3. The law on which the case is based must be “a law of Canada” as the phrase is used in s. 101 of the Constitution Act, 1867.
Although the respondent Kintetsu nominally contested the presence of all three requirements in the case at bar, in my opinion there can be no serious issue that the first requirement, viz. a statutory grant of jurisdiction by the federal Parliament has been met. Paragraph 23(b) of the Federal Court Act, R.S.C., 1985, c. F-7, explicitly establishes concurrent jurisdiction in the Court over the subject-matter of aeronautics, as well as over undertakings extending beyond the limits of a province, as follows:
23. Except to the extent that jurisdiction has been otherwise specially assigned, the Trial Division has concurrent original jurisdiction, between subject and subject as well as otherwise, in all cases in which a claim for relief is made, or a remedy is sought under an Act of Parliament or otherwise in relation to any matter coming within any of the following classes of subjects, namely,
…
(b) aeronautics; and
(c) works and undertakings connecting a province with any other province or extending beyond the limits of a province.
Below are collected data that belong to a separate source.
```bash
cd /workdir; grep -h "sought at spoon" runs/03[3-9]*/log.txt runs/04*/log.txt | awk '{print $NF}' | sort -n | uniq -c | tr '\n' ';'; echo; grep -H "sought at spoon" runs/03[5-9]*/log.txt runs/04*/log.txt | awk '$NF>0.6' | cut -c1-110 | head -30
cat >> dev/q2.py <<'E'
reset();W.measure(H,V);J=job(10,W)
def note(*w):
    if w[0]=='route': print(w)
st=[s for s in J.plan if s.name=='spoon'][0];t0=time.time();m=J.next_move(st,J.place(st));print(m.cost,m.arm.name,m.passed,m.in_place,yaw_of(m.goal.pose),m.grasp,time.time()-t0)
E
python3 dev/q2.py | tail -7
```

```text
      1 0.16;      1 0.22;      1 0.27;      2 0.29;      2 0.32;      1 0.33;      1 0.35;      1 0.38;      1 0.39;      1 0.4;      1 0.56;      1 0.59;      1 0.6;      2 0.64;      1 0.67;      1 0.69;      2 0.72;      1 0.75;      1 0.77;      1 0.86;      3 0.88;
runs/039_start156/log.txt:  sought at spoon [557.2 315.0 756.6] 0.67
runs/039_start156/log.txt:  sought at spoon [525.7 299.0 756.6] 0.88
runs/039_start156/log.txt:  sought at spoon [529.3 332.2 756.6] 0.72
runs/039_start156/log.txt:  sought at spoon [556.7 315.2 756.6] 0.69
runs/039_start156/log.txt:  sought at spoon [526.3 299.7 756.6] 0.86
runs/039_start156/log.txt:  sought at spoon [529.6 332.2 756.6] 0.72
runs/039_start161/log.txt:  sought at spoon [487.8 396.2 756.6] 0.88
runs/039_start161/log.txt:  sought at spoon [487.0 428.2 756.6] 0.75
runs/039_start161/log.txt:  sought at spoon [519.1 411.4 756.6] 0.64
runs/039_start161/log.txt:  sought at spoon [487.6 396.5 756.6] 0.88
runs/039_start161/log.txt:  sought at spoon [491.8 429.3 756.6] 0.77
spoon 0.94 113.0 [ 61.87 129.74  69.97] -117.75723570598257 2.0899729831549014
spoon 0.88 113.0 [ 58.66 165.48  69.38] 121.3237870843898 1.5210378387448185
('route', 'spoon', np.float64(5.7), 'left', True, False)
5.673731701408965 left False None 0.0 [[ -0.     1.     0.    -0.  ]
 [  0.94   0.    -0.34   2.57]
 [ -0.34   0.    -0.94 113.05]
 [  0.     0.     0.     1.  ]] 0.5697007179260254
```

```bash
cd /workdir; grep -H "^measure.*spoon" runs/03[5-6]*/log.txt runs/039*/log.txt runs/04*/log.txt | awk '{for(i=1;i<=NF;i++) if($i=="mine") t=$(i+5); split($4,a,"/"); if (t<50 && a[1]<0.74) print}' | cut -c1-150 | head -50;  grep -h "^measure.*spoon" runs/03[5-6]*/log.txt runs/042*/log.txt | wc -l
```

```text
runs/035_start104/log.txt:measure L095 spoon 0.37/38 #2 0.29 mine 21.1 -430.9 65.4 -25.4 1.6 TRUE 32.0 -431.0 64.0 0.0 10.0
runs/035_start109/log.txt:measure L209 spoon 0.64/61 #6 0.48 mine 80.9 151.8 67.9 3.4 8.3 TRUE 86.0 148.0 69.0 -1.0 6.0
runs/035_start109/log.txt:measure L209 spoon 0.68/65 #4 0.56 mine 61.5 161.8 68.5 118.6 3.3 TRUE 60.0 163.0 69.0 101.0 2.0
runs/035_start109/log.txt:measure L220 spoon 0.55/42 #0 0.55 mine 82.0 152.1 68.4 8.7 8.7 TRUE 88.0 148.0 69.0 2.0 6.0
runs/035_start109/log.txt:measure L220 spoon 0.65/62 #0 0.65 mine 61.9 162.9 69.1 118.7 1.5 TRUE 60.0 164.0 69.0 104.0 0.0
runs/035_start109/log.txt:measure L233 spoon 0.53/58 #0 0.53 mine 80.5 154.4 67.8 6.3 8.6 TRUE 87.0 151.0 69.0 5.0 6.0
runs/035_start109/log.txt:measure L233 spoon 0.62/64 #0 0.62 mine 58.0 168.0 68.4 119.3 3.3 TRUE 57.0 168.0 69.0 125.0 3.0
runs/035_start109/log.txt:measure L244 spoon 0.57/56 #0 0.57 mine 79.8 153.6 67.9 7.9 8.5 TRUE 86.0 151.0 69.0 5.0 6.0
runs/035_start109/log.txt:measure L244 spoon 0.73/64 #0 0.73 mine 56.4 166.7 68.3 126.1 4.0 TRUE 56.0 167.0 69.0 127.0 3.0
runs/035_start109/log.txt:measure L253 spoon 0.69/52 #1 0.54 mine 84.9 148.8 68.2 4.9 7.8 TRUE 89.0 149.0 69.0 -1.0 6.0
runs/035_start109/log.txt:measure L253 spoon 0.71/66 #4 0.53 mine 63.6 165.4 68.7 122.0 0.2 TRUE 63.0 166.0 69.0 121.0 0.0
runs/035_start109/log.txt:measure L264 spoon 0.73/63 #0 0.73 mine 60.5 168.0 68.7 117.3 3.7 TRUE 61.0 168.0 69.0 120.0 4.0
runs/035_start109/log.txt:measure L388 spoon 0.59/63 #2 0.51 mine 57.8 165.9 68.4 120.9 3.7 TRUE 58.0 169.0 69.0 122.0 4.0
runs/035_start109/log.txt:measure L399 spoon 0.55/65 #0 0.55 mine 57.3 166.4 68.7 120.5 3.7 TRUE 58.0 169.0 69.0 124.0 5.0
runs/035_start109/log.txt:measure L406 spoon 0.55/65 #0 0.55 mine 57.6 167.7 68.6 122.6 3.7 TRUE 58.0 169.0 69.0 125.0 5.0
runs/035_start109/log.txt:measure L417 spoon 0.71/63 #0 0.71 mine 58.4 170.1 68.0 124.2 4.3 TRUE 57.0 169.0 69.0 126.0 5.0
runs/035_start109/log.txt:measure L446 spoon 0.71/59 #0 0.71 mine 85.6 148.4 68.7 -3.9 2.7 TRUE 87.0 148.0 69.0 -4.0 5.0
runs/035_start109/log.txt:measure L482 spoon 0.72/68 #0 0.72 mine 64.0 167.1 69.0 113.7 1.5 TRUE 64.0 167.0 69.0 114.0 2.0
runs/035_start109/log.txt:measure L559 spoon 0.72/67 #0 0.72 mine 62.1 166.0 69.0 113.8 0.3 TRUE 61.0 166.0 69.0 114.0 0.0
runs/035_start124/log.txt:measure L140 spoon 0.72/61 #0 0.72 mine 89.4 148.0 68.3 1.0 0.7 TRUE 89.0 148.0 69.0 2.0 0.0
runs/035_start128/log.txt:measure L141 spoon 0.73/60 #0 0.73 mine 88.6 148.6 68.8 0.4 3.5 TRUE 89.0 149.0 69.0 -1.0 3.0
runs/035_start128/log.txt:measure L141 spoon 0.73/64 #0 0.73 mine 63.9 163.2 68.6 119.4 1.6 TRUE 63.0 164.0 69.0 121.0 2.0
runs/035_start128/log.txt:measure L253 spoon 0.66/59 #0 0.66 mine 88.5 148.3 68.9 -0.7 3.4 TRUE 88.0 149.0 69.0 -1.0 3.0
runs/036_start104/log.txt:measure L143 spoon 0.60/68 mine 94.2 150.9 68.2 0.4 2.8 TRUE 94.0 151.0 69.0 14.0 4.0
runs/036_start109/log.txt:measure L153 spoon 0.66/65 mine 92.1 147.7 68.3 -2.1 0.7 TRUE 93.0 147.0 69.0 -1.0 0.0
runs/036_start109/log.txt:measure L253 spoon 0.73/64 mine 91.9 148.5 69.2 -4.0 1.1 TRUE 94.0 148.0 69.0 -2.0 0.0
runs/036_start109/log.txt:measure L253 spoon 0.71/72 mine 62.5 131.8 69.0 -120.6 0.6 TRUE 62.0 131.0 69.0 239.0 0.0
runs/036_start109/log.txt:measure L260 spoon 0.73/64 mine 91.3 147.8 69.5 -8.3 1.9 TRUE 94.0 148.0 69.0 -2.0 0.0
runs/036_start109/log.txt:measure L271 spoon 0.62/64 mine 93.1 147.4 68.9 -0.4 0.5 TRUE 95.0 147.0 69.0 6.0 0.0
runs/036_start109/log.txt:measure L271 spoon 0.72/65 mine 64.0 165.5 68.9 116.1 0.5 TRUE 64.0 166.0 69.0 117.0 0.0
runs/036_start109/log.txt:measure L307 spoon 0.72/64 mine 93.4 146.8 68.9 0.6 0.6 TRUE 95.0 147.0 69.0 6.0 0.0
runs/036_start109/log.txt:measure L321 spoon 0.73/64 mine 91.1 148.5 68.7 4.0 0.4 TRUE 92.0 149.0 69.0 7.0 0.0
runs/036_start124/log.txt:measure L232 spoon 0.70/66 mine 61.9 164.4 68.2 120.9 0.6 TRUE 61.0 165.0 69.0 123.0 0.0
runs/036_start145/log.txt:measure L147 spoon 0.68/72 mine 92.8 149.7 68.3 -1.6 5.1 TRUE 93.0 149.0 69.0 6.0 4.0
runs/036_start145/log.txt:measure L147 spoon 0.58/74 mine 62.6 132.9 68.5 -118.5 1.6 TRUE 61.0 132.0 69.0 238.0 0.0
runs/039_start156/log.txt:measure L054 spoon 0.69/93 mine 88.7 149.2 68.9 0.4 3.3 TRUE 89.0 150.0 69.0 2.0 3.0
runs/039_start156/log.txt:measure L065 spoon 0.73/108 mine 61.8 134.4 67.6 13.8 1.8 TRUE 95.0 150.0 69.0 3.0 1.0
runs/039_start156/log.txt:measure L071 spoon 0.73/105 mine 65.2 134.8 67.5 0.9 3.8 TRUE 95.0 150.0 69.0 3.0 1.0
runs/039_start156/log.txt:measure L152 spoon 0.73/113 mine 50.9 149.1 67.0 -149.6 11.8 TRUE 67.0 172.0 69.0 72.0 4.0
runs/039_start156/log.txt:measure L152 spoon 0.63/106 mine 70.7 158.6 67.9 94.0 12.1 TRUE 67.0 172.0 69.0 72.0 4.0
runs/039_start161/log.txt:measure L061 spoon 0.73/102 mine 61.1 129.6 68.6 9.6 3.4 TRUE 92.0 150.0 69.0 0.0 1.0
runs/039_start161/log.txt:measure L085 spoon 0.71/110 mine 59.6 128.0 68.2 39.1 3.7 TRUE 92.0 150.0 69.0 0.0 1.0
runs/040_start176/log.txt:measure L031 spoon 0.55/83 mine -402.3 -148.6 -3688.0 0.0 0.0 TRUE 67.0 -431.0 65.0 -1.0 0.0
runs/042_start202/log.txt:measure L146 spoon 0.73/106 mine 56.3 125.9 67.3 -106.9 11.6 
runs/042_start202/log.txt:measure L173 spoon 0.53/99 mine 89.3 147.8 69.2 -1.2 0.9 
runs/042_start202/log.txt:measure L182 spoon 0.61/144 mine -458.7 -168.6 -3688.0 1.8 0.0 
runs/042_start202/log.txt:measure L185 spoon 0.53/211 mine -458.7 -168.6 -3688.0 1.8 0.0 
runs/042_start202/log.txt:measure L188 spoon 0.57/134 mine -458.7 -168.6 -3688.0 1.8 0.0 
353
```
In Bensol Customs Brokers Ltd. v. Air Canada, [1979] 2 F.C. 575, this Court upheld a claim for damages as a result of the loss of cargo in air transportation brought under the federal Carriage by Air Act, R.S.C. 1970, c. C-14 [now R.S.C., 1985, c. C-26]. The Trial Judge distinguished the Bensol case on the basis that that Act had been specifically pleaded, unlike in the case at bar.
Such a distinction is clearly untenable. It is established law that a party needs to plead only the material facts on which its case is based, not the applicable law: R. v. Imperial General Properties Limited, [1985] 1 F.C. 344 (C.A.), at pages 351-352. The absence in the pleadings of reference to federal legislation is therefore irrelevant.
The Carriage by Air Act is in fact the source of the appellants’ case. The key provision incorporates the whole of the Warsaw Convention of 1929 on International Carriage by Air and the Amending Protocol of 1955, to both of which Canada and Japan are parties, as follows:
2. (1) The provisions of the Convention set out in Schedule I, in so far as they relate to the rights and liabilities of carriers, passengers, consignors, consignees and other persons and subject to this section, have the force of law in Canada in relation to any carriage by air to which the Convention applies, irrespective of the nationality of the aircraft performing that carriage.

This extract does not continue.